My kids know that old place well. I showed them the tree that the dog climbed and the room upstairs where my brothers and I slept with no heat. We even carried a wooden post and a broken end table back in the car with us one time. That end table sits beside my recliner in the living room of our farmhouse. And the post is holding up the drink stand at Marcy Jo’s, the family restaurant down the street, named after my sister and my wife. Those things are part of the fabric of our lives now . . . reminders of a moment in time that we loved and how quickly it can all be gone.
My father loved me. I know he did. When I was in my late teens, I sometimes would make trips to see him when he stayed at the little truckers’ motel in East Kansas City. It would be just him and me. And he loved me so much, I could feel it in his strong hug and hear it in the way he said the word son. He didn’t have to say it. But he did. He liked saying it. He always told us he loved us. But saying it was easy. I wanted to see it. And that was something he wasn’t good at.

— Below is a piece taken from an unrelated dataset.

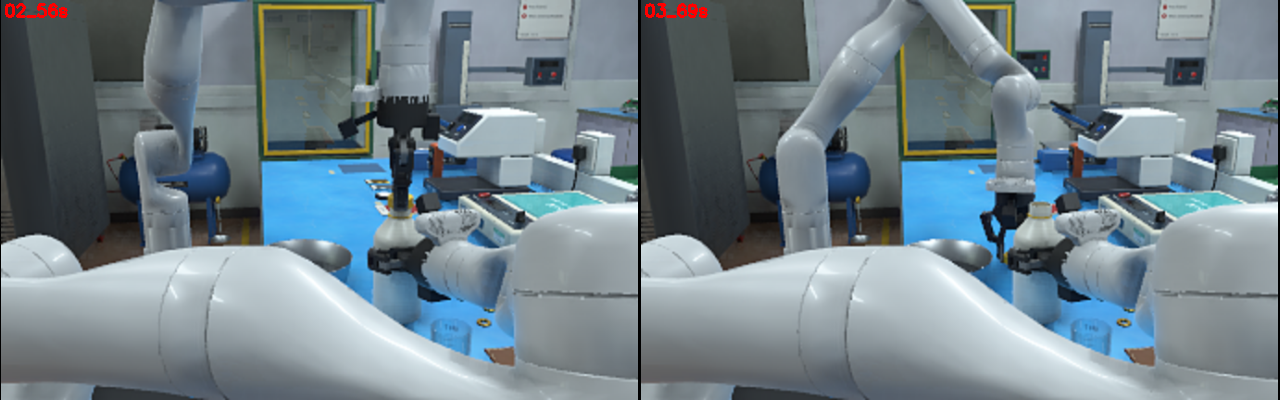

But none of that makes him any less of a hero to me. Like my mother, he was doing the very best he could with the tools and the pain and the scars he had. I know that, and I’m not angry with him. I miss him and
wish I knew him. Wish I really knew him. Thankfully, I can still see him from time to time. He shows up in the mirror while I’m shaving, in the way I talk with my hands, or in a dozen other parts of me. I am him. I am him, learning to be more. Hoping to be a hero to my children too. Hoping that when my time is done, I might have earned that role. Not by just telling them I love them but by showing it too.
Seven
THINGS THAT GO AWAY
My father’s father’s father’s wife was full-blooded Cherokee. Or, at least, that’s what I’ve been told. That would explain the black hair and dark eyes that my dad had. And his strong facial features. And, sadly, maybe his style of gift-giving too.
My father gave me a guitar one Christmas. Another time it was a gun. And once it was even a 1967 Ford LTD. He said he’d bought those things for me, that they were mine. But they weren’t. They were still his.
Looking back now, I think, those things—like him—just stayed awhile, then went away. I don’t know why, they just did. That 12-gauge was at my house; he’d given it to me. Said it was mine. Said that I was getting to be a man and that a man was old enough to have his own shotgun. I treasured it. From that one gift came a hundred dreams.
We lived in a small split-level house then, in a town near Omaha called Carter Lake, which was right next to the big airport. I spent my days studying the art of hunting. Dreaming of owning a bird dog so he and I could go on big hunts together. I read everything I could—every book, every magazine. I was going to have a yellow Labrador retriever that would pheasant and quail hunt with me. I would take my new shotgun and break state records for the most birds killed in one day and become known for training amazing bird dogs. I could see it. Of course, I was only thirteen or fourteen and couldn’t drive yet, not legally anyway, so I just dreamed. We didn’t live in the country, so I didn’t know how I would get to the open fields or get a dog. I just imagined going there, being there, and that it would be great and I would be great.